Once the product has been picked, the information can then be transmitted back to the ERP through automatic data capture of the wearable piece of technology, eliminating the need for the worker to manually input what products were picked and improving accuracy.
The best predictive analytics systems in the world are only as good as the data the process. Unfortunately, most predictive analytics systems rely on manual and automated data capture. As explained by Nye Longman of Supply Chain Digital, the lowering cost of wearable technologies will help the supply chain become better able to capture more information, which can then be used by the company’s ERP to identify inefficiencies. This could be as simple as rerouting workers when a product bin runs empty or “telling” workers that walking from Point A to Point B by Path C will save 45 minutes due to freight loading issues on Path B.
The supply chain is not necessarily one of a worker’s favorite places. Warehouses become hot in the summer and near frigid in the winter. Although plenty of warehouses are in climate controlled settings, the physical workload alone makes an air-conditioned environment seem sweltering. However, the human body can be fickle. Maintaining a fast pace and continued perspiration can lead to dehydration, heat exhaustion, increased heart rate, and high blood pressure, which further increase the risk for having a cardiac event, a stroke, or other major health crisis while at work. So, how does this relate to wearable technology in the supply chain?
The answer is simple: think about what Fitbit does. As a supply chain entity or warehouse manager could automatically recognize when an employee’s heart rate reaches a dangerous threshold and recommend that worker take a break. Although this seems counterproductive, it could actually save the supply chain money by reducing the chance of having a work-related injury or event take place. Furthermore, workers who are in a pleasant environment are more satisfied with their jobs, and these workers will be more likely to pay attention to what they are doing. In other words, products will be placed in a bin appropriately and not tossed aside like yesterday’s garbage. This directly leads to better quality control of the products and environment and reduced down time from unnecessary health events.

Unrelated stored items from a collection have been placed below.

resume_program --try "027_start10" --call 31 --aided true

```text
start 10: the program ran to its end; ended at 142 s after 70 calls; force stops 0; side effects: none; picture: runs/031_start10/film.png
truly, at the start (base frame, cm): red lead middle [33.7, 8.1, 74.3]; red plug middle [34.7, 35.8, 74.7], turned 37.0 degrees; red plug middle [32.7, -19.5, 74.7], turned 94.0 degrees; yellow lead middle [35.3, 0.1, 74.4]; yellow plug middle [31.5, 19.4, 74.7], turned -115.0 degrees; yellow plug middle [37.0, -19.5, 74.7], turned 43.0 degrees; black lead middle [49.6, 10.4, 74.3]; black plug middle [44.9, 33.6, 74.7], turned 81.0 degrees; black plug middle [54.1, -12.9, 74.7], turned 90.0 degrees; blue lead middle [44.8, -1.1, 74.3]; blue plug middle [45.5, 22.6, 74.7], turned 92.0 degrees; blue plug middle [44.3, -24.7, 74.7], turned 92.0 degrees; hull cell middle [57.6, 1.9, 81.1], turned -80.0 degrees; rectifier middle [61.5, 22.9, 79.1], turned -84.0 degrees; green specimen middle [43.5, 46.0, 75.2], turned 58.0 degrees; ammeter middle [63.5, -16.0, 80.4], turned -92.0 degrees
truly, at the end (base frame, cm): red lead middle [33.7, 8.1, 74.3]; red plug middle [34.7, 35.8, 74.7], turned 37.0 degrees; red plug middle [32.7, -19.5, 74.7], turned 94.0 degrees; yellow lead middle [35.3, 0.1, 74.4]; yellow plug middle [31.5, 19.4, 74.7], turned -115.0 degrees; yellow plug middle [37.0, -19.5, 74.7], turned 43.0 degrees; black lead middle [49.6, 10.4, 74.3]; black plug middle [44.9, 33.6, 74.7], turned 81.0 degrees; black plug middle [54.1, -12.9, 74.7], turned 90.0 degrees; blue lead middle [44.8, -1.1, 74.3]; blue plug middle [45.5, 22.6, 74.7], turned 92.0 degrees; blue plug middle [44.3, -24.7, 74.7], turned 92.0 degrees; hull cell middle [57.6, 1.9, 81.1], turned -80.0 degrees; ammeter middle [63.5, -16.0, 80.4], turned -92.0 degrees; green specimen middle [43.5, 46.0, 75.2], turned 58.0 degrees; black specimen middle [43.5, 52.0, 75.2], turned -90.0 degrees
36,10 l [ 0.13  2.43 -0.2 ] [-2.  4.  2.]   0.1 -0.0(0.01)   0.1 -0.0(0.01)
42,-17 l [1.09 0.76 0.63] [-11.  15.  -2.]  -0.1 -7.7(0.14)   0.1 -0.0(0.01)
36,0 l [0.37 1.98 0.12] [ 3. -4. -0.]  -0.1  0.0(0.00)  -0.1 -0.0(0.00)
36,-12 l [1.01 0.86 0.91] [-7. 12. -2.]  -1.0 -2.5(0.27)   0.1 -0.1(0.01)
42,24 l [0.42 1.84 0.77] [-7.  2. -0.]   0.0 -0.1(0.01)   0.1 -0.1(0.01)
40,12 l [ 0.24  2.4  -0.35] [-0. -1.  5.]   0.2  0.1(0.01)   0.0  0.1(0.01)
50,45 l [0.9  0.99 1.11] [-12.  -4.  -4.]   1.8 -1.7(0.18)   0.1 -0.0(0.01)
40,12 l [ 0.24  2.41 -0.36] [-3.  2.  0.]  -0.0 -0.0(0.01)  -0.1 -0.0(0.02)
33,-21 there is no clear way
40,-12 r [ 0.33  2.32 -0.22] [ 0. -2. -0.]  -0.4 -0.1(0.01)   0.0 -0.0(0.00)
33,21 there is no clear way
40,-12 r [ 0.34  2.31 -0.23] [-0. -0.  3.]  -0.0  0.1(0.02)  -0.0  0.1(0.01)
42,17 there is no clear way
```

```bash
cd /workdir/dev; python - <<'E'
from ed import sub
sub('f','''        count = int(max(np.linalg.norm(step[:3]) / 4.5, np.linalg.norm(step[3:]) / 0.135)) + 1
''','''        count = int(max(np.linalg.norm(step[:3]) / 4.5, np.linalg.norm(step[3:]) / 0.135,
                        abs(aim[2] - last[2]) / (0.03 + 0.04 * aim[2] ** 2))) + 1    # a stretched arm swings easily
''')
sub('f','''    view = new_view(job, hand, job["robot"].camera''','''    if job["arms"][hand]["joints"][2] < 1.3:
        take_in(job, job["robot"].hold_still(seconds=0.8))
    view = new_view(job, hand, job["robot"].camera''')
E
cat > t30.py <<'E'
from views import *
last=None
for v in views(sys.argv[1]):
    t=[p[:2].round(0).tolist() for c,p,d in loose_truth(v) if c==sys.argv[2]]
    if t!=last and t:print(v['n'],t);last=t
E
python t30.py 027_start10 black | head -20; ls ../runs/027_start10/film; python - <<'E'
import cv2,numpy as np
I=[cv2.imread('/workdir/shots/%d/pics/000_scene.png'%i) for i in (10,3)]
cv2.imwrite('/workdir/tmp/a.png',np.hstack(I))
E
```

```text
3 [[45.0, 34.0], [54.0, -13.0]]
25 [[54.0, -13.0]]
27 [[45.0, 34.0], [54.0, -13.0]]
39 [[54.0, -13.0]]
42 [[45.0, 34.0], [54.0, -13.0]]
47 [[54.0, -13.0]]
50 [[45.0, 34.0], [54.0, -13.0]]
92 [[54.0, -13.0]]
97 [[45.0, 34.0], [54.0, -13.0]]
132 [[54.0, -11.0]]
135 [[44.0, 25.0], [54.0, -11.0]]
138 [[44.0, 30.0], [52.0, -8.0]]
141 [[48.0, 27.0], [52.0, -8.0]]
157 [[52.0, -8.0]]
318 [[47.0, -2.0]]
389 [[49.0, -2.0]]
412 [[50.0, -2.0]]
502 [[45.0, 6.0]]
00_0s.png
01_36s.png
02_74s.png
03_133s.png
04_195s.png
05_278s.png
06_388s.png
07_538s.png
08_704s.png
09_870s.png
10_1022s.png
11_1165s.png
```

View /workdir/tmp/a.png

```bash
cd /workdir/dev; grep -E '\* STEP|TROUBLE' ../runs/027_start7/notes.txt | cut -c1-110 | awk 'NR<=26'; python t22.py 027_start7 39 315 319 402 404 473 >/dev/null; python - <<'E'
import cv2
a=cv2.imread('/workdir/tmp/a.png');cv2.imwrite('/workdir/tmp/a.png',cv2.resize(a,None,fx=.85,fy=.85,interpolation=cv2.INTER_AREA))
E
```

Obviously, the use of wearable technology in the supply chain implies supply chain entities will need to take a stronger role in ensuring security. However, the providers of wearable technology are in a continual battle to ensure the privacy and security of these devices is maintained at all costs. If you are still unsure, just look at Apple’s current battle over unlocking an iPhone 5C. Wearables will continue to improve the supply chain, and supply chain entities must be willing to trust wearable manufacturers to help keep their information safe and secure. The supply chain is approaching an era where technology is almost unseen, resting in plain sight, on-the-person of its workers.